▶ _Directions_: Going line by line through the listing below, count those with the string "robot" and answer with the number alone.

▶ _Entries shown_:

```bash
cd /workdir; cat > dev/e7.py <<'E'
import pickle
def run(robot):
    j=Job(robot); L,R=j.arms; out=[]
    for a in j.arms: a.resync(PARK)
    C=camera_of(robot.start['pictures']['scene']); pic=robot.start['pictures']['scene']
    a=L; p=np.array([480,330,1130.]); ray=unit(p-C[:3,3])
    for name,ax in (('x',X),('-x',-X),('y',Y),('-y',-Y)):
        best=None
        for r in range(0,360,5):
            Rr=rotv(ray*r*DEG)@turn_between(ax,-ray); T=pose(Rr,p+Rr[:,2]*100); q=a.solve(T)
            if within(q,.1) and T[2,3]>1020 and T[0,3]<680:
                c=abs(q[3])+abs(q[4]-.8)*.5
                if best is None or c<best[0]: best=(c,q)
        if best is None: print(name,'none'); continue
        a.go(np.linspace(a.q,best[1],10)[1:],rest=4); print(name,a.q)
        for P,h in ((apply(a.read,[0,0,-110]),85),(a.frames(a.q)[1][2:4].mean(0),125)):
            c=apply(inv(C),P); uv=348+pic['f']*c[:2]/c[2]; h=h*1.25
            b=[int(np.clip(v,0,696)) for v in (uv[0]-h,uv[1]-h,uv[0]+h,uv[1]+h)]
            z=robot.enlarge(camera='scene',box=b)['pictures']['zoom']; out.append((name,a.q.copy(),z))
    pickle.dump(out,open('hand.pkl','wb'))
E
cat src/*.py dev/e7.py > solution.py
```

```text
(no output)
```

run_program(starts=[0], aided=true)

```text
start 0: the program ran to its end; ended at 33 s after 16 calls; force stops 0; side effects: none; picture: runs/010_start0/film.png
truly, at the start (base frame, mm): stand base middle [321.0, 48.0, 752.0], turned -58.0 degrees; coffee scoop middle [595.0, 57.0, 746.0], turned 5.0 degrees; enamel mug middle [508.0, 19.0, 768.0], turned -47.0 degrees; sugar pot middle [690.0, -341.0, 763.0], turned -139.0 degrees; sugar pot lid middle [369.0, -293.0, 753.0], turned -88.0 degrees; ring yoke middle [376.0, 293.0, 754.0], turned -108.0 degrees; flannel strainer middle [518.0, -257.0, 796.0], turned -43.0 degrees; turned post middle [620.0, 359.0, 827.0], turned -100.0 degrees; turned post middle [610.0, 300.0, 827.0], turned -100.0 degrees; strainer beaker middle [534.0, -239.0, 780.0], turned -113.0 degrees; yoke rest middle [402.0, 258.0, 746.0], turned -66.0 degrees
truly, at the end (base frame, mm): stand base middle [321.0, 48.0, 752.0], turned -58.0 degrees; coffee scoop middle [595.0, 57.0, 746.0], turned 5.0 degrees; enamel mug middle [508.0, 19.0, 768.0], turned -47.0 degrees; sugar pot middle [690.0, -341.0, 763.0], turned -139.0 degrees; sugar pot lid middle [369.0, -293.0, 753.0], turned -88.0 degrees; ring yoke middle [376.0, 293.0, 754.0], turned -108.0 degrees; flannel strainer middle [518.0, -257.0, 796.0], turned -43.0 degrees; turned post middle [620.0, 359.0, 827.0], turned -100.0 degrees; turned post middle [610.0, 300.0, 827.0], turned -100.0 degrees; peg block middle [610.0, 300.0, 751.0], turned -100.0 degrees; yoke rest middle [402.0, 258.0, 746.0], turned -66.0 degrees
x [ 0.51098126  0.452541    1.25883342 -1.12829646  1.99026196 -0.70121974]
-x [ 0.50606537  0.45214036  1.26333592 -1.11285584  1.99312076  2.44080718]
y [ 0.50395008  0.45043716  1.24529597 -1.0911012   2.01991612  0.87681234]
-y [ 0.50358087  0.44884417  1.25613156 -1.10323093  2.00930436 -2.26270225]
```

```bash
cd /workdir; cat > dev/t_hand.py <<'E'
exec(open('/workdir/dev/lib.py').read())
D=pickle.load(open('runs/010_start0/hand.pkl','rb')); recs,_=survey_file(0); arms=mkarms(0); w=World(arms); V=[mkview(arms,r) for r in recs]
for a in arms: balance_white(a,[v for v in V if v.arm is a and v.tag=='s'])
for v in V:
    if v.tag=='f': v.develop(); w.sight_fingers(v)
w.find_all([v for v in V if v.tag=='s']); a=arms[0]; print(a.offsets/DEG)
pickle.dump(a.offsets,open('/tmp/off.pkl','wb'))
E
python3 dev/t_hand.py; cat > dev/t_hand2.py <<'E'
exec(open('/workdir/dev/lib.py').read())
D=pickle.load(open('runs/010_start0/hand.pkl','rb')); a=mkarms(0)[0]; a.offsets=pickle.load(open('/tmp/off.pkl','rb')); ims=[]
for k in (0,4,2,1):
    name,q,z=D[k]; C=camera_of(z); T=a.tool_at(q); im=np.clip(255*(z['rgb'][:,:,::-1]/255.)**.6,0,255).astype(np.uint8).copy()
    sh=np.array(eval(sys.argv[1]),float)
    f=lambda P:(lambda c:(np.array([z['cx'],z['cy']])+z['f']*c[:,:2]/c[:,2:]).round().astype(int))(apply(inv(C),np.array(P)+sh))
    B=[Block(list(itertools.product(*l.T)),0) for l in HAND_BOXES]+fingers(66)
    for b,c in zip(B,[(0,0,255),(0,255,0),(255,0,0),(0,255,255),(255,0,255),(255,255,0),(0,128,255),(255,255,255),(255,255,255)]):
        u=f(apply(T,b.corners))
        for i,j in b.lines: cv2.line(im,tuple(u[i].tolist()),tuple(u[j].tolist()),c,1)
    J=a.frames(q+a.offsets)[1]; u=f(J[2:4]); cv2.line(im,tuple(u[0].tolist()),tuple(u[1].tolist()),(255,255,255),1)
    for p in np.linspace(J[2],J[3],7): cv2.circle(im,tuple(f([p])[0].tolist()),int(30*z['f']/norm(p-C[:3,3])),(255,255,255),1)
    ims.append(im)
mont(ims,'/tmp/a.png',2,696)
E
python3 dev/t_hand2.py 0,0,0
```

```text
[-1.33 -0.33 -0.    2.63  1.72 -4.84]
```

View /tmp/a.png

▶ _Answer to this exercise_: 4